A notice board in Tacloban City Hall estimated the deaths at 4,000 on Friday, up from 2,000 a day before, in that town alone.

Hours later, Tacloban mayor Alfred Romualdez apologised and said the toll was for the whole central Philippines.

The toll, written on a whiteboard, is compiled by officials who started burying bodies in a mass grave on Thursday.

Romualdez said some people may have been swept out to sea and their bodies lost after a tsunami-like wall of seawater slammed into coastal areas. One neighbourhood with a population of between 10,000 and 12,000 was now deserted, he said.

The City Hall toll was the first public acknowledgement that the number of fatalities would likely far exceed an estimate given this week by Aquino, who said lives lost would be closer to 2,000 or 2,500.
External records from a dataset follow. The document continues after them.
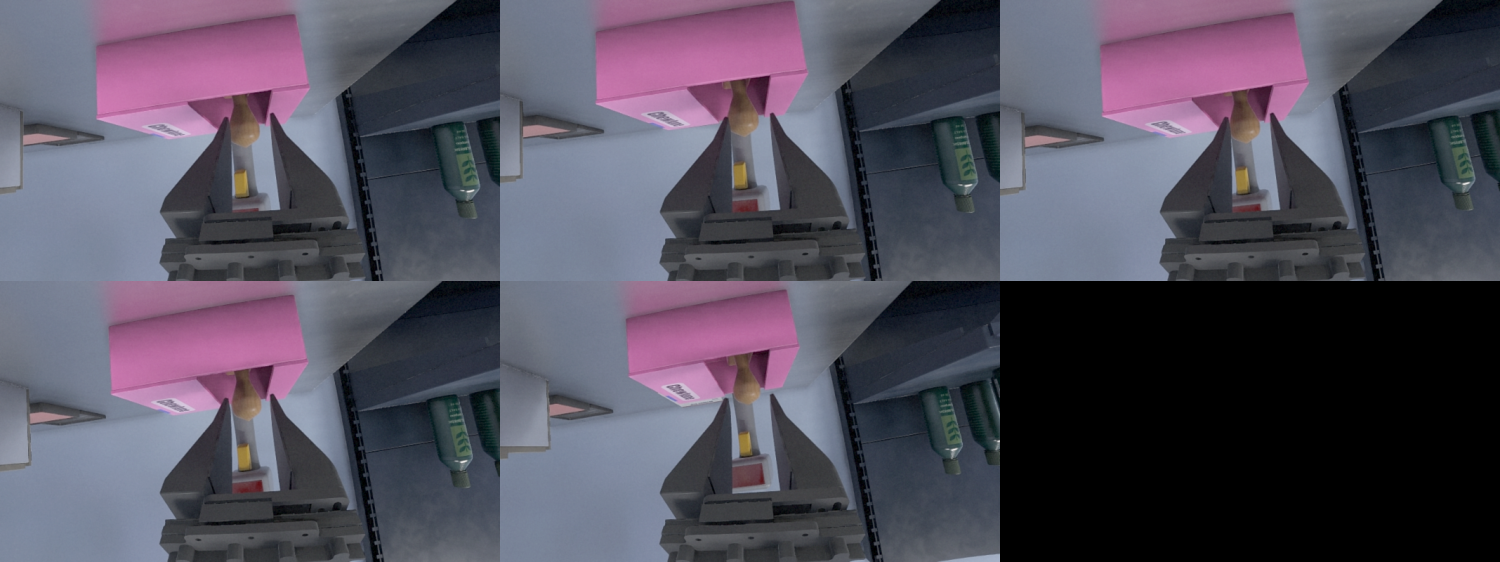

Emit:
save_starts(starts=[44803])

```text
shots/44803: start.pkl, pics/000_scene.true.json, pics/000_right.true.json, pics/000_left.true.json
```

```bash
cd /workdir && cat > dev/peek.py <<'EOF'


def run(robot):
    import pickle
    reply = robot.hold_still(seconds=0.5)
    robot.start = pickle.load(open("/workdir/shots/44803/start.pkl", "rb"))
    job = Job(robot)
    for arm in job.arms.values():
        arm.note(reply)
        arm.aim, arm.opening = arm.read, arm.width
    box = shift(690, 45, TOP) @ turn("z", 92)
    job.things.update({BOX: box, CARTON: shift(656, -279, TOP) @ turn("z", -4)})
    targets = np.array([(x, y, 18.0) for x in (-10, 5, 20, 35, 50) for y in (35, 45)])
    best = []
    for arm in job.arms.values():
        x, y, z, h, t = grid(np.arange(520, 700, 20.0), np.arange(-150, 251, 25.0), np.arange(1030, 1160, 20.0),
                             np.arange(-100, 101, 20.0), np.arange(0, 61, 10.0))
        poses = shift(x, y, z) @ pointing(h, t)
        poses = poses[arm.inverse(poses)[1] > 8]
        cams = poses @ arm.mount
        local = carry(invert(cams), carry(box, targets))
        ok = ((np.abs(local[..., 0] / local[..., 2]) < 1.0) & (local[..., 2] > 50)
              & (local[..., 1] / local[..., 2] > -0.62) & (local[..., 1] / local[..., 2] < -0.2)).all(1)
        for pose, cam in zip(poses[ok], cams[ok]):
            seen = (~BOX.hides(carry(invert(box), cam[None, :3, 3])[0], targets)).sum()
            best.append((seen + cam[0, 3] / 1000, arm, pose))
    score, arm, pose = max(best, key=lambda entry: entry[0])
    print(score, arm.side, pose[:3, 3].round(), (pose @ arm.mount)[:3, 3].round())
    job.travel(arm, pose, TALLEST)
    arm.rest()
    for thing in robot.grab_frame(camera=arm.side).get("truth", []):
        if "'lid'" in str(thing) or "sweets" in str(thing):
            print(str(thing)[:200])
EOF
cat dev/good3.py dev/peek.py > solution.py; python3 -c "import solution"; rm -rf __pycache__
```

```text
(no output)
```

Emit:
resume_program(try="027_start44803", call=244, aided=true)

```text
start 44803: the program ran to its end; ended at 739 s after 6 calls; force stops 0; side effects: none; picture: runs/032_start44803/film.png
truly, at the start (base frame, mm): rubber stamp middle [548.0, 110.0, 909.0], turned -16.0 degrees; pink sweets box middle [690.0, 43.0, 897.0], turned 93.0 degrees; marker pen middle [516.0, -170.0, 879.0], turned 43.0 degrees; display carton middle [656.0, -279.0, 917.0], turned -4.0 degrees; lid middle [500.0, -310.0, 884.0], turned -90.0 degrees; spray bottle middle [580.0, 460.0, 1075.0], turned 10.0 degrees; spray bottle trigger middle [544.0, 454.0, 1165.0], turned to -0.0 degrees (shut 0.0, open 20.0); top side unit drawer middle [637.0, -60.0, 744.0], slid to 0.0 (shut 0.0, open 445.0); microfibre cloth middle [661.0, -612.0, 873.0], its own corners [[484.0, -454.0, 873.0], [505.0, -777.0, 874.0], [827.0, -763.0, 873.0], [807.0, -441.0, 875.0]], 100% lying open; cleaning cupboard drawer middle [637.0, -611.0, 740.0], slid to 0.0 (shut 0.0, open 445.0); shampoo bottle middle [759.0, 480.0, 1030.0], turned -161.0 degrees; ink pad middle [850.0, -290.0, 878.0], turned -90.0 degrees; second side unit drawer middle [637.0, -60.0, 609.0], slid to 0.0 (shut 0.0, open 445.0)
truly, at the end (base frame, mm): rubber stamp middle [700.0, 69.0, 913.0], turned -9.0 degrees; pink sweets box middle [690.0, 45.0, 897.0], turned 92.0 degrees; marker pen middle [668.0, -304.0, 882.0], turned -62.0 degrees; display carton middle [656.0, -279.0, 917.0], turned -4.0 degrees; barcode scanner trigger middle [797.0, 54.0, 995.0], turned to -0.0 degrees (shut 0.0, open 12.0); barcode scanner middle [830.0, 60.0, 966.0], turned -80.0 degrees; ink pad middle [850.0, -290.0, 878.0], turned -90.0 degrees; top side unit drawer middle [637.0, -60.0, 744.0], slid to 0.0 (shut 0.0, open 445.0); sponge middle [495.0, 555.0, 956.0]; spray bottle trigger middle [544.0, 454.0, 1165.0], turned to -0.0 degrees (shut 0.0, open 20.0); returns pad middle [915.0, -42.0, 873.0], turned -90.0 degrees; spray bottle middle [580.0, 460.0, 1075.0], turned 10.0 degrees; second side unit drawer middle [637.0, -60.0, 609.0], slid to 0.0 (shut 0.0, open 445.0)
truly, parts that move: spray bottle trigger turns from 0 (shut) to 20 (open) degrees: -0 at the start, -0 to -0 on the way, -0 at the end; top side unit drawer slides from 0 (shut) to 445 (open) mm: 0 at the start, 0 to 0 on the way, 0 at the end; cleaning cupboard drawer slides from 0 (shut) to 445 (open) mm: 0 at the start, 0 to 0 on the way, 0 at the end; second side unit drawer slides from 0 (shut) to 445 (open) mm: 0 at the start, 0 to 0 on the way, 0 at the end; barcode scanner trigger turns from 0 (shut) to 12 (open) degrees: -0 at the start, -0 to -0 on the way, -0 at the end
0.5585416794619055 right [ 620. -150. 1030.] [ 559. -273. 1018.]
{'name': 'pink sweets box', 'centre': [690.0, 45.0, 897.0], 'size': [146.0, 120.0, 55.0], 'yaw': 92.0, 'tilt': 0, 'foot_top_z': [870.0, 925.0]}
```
Official confirmed deaths nationwide rose by more than 1,200 to 3,621 on Friday. “I hope it will not rise anymore. I hope that is the final number,” said Eduardo del Rosario, director of the National Disaster Risk Reduction and Management Council.

“If it rises, it will probably be very slight.”

But massive logistical problems remain. Injured survivors waited in long lines under searing sun for treatment. Local authorities reported shortages of body bags, gasoline and staff to collect the dead.

“Bodies are still lying on the roads. But now at least they’re in sections with Department of Health body-bags,” Ian Norton, chief of a team of Australian aid workers, told Reuters.

The number of people made homeless by the storm rose to 1.9 million, up from 900,000, the UN’s humanitarian agency said. In Tacloban alone, at least 56,000 people face unsanitary conditions, according to the UN’s migration agency.

Stunned survivors in Tacloban said the toll could be many thousands.

“There are a lot of dead people on the street in our neighbourhood, by the trash,” said Aiza Umpacan, a 27-year-old resident of San Jose, one of the worst-hit neighbourhoods.

“There are still a lot of streets that were not visited by the disaster-relief operations. They are just going through the highways, not the inner streets,” he said.

“The smell is getting worse, and we actually have neighbours who have been brought to hospital because they are getting sick.”

Across the city, survivors have begun to rebuild. The sounds of hammers ring out.

Men gather in groups to fix motorbikes or drag debris off splintered homes and wrecked streets. Most have given up searching for lost loved ones.

The preliminary number of missing as of Friday, according to the Red Cross, rose to 25,000 from 22,000 a day earlier. That could include people who have since been located, it said.

The nuclear-powered USS George Washington aircraft carrier and accompanying ships arrived off eastern Samar province on Thursday evening, carrying 5,000 crew and more than 80 aircraft.

US sailors have brought food and water ashore in Tacloban and the town of Guiuan, whose airport was a US naval air base in the second World War. The carrier is moored near where US General Douglas MacArthur’s force landed on October 20th, 1944, in one of the biggest Allied victories.

Acting U. Ambassador Brian Goldbeck, the chargé d'affaires at the US embassy in Manila, said the United States had moved 174,000 kg of emergency supplies into affected areas and evacuated nearly 3,000 people.